Nilotinib shows remarkable responses in newly diagnosed patients with a form of chronic myeloid leukaemia: Study
New data show that at 12 months newly diagnosed patients taking Tasigna (nilotinib) to treat a life-threatening form of chronic myeloid leukaemia (CML) had rapid responses and a deep reduction in the amount of the abnormal protein that causes this disease.
"Tasigna now demonstrates potential to achieve remarkable responses in newly diagnosed patients," said Gianantonio Rosti, Institute of Haematology Seràgnoli, Bologna University, Bologna, Italy, and lead study investigator. "These positive data suggest that, one day, Tasigna may offer patients another front-line treatment option."
The research compared Tasigna against historical Glivec (imatinib) data in the treatment of patients with Philadelphia chromosome-positive chronic myeloid leukaemia (Ph+ CML). Findings were presented today at the 14th Congress of the European Haematology Association (EHA) in Berlin, Germany.
Traditionally with Glivec therapy, efficacy in Ph+ CML has been measured with the objective of achieving a complete cytogenetic response (CCyR), or reaching an undetectable level of Philadelphia chromosome cells in a patient's bone marrow. However, through highly sensitive measuring methods, major molecular response (MMR) has emerged as another important measure of efficacy and may be the best predictor of long-term progression-free survival.
Tasigna was specifically designed to inhibit Bcr-Abl -- the abnormal protein responsible for the uncontrolled production of white blood cells that occurs in Ph+ CML patients -- and mutations of Bcr-Abl, more effectively than Glivec. In this phase-II study, the time to achieve MMR was measured as an endpoint. The data indicate that 96 per cent of patients taking Tasigna reached CCyR at 12 months. In this same time period, 85 per cent of patients taking Tasigna achieved MMR. These data indicate a more rapid reduction in disease burden compared to that seen in historical studies with Glivec. In this study, Tasigna was generally well tolerated.

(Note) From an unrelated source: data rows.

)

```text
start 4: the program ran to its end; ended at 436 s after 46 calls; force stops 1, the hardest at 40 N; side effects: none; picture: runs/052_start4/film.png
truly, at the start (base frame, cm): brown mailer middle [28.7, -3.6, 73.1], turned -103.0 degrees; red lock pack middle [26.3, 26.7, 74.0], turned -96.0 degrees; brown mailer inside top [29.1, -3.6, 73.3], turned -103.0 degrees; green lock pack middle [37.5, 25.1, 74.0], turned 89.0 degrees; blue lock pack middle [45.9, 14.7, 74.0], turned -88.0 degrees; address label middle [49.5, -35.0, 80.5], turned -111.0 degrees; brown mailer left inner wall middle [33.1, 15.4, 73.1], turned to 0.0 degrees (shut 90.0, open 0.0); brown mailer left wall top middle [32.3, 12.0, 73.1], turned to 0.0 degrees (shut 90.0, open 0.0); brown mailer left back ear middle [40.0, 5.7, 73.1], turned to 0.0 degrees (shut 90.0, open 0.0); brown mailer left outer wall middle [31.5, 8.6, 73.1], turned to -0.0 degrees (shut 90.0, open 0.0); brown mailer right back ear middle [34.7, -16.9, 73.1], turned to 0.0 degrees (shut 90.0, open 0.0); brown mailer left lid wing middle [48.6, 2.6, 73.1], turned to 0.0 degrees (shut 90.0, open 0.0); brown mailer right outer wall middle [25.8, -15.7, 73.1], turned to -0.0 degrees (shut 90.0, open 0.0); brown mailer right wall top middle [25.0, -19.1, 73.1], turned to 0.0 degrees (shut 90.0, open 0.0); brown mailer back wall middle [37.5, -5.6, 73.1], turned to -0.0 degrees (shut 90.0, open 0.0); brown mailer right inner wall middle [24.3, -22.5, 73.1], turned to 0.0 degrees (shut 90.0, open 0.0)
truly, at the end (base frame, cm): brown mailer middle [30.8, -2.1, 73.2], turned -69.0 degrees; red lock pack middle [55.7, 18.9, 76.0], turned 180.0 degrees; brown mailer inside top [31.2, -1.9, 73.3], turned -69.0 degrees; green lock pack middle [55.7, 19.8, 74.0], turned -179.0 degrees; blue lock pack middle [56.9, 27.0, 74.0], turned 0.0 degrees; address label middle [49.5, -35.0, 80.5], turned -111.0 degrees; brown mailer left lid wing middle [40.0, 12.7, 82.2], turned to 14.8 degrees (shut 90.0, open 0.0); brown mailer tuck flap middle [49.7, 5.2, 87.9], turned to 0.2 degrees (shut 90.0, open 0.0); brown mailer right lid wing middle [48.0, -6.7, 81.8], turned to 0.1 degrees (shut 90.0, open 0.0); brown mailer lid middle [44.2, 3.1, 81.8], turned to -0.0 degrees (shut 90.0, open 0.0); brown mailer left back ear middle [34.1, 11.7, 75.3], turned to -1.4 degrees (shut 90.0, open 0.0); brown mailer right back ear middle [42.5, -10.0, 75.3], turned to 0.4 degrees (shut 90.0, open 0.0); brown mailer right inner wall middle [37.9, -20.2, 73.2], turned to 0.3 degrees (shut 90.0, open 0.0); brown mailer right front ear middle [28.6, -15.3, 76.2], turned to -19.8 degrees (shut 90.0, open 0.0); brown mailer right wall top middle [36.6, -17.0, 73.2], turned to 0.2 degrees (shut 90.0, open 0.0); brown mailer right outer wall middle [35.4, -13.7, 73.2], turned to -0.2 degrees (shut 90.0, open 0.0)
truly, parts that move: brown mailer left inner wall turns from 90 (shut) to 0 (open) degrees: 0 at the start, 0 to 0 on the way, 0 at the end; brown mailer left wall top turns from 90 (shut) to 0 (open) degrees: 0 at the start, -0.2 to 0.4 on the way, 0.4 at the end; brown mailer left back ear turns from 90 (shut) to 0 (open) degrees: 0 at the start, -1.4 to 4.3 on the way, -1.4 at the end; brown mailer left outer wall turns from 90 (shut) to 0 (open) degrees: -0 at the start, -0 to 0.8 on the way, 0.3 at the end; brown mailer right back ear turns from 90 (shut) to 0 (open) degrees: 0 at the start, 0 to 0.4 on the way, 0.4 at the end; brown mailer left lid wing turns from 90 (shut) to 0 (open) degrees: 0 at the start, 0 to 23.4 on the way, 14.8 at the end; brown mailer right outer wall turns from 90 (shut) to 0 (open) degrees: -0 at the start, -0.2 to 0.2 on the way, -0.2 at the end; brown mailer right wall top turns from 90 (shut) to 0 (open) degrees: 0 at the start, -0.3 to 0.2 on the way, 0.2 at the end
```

Results from a phase-III registration trial, ENESTnd (Evaluating Nilotinib Efficacy and Safety in Clinical Trials of Newly Diagnosed Ph+ CML Patients), evaluating Tasigna as a potential front-line therapy for certain Ph+ CML patients, are expected in early 2010.
Currently, Tasigna is approved in more than 65 countries for the treatment of adult patients with Ph+ CML in the chronic or accelerated phases who are resistant or intolerant to prior treatment, including Glivec.
CML is a disease of the blood and bone marrow in which the body produces cancerous white blood cells.
Glivec is approved in more than 90 countries including the US, EU and Japan, for the treatment of all phases of Ph+ CML.